When the Acid Jazz scene was reaching its final stages, in the mid ’90s, the so-called “Dance Oriented Jazz” went through hard times, when it got exhausted by the thousands of productions that flooded the market in those years and by the contemporary switch of interest towards soundtracks (through the Lounge movement) or towards electronic music, decidedly influenced by “dub”.
Schema Records has always been faithful to certain jazz productions that populated the scene in th ’50s, ’60s and ’70s and in particular to labels and artists that were relevant influences. Our label keeps exploring not only the jazz of Afro-American origin (Dizzy Gillespie, Horace Silver, Art Blakey, Miles Davis…) but also the South American Jazz, sucha as the Latin Jazz, and the Brazilian Jazz (Cal Tjader, Mongo Santamaria, Tenorio Jr. Bossa Tres, Sambalanço Trio, Tamba Trio …) and more recently European Jazz (Francy Boland, Tubby Hayes, Dusko Gojkovic, Gianni Basso…).
The huge success of St Germain’s “RoseRouge” in the year 2000, a 4/4 swing ride rhythm made even more brilliant by a vocal sample of Marlena Shaw, and the almost contemporary release of “New Standards” by Nicola Conte and Gianluca Petrella marked the rise of a new way of making dance music: to the ’50s and ’60s jazz attitude, techniques and sounds from the new millennium are added, to create a cool and powerful blend.
The idea originates just from this connection: to propose a “New Standard” that can be freely understood by new generations. I thought that “Freedom Jazz Dance”, title given by Eddie Harris to one of his compositions, could fully describe this project, that’s the proposition of something going over the obstacles imposed by the rigid market laws: the sense of artistic “Freedom”, founded on the base, “Jazz”, and the natural impulse of movement, “Dance”.
Leaving aside the sophisms on the title, one of the true leading men of the scene that we are portraying here is Nicola Conte, his music, his productions, his thought, his own passion and knowledge of music are an incitement to anyone approaching Schema Records.

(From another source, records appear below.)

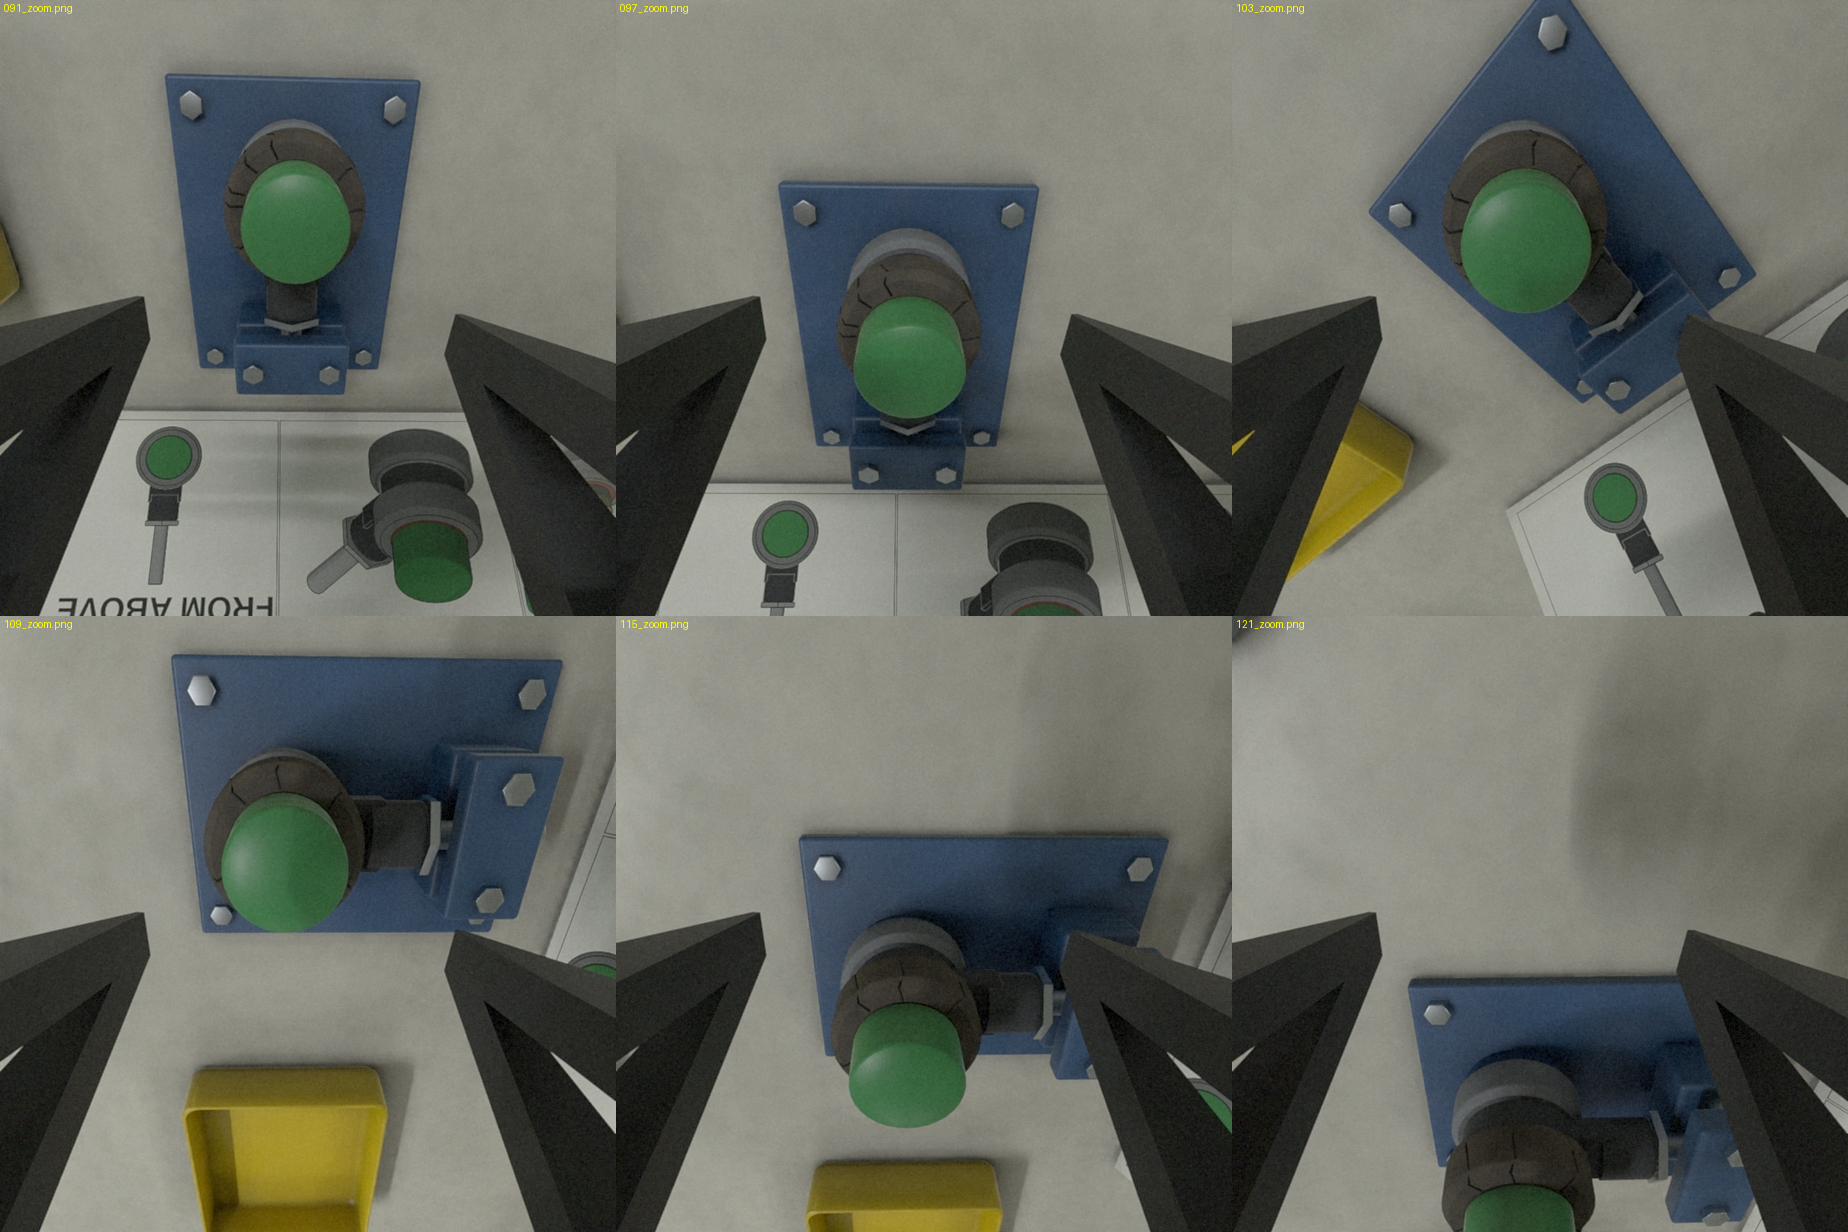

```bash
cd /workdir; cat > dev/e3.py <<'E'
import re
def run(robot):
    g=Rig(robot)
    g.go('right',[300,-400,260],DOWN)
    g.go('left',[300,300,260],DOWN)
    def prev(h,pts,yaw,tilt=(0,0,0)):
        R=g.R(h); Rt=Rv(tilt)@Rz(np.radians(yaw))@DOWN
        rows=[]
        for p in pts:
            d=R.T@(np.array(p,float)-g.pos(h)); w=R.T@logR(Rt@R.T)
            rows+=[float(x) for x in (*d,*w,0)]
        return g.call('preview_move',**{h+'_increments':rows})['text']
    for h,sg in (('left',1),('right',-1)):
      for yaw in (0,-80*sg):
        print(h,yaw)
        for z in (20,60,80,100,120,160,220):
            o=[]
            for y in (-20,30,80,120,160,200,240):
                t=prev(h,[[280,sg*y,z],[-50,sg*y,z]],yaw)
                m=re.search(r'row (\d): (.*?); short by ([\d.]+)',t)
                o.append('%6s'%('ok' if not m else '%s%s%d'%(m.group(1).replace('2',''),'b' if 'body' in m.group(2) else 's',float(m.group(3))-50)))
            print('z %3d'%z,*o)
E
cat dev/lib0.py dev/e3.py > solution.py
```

Nicola wanted to be represented in this project with an unreleased track, “Nefertiti”, that will be anticipate the release of a single and with “Lotar”, taken from “LookOut”, an album by Schema Sextet, that Nicola produced in 1999. This work marks one of the first steps in the cooperation between Nicola and some of the most representative Italian musicians, such as Rosario Giuliani, Fabrizio Bosso, Pietro Lussu, Lorenzo Tucci and Gianluca Petrella.
Another leading man is Gerardo Frisina, who has the merit of introducing to us and turning us on to the productions by Gigi Campi and the Kenny Clarke – Francy Boland Big Band. Through the reissues released on Schema/Rearward, we tasted again the flavor of the music fusion between European and American jazz in the ’50s and ’60s. It’s not by chance that Paolo Fedreghini, drawing inspiration from the Schema/Rearward releases, gives us his version of “Please Don’t Leave”, a Sahib Shihab composition, with a unique and elegant Jazz Dance key. Gerardo is present in this project as well, with an unreleased track titled “Gica’s Dance”, a tune betraying his great infatuation for Latin jazz.
“Freedom Jazz Dance” also presents unreleased tracks by artists that have been working with Schema for a long time, such as trombonist and composer Gianluca Petrella a.k.a. Doctor Abstract, Pasquale Bardaro (Quartetto Moderno), Barbara De Dominicis (in Nicola Conte’s “Bossa Per Due”) and others who recently started working with the label, such as Paolo Fedreghini, Marco Bianchi, Mario Biondi and Alessandro Magnanini.
The undeniable importance of scenes other than the Italian one, compel us, even if this project was conceived as a label sampler, to mention for instance Scandinavia, that now as well as in the ’60s is living a magic moment. Here to represent it is The Five Corners Quintet, with a track written by the legendary Eeko Koivistoinen and produced by Tuomas Kallio from NuSpirit Helsinki. Just as representative, as an example of synthesis and cooperation between musicians sharing the same attitude in this music path is the modern version of “Speak Love” by Big Bang, produced in London by the Italian Simone Serritella with the help of Japanese musicians such as Hajime Yoshizawa, Tomokazu Sugimoto with the Anglo-Saxon singer Alexander.
Our hope is to be able even at a minimum to make even young people understand an essential assumption of jazz. Besides titles, liner notes or mere ostentation of virtuosity, what really counts is a magical element that we feel on our skin, a sensation dramatically changing our listening: “swing”.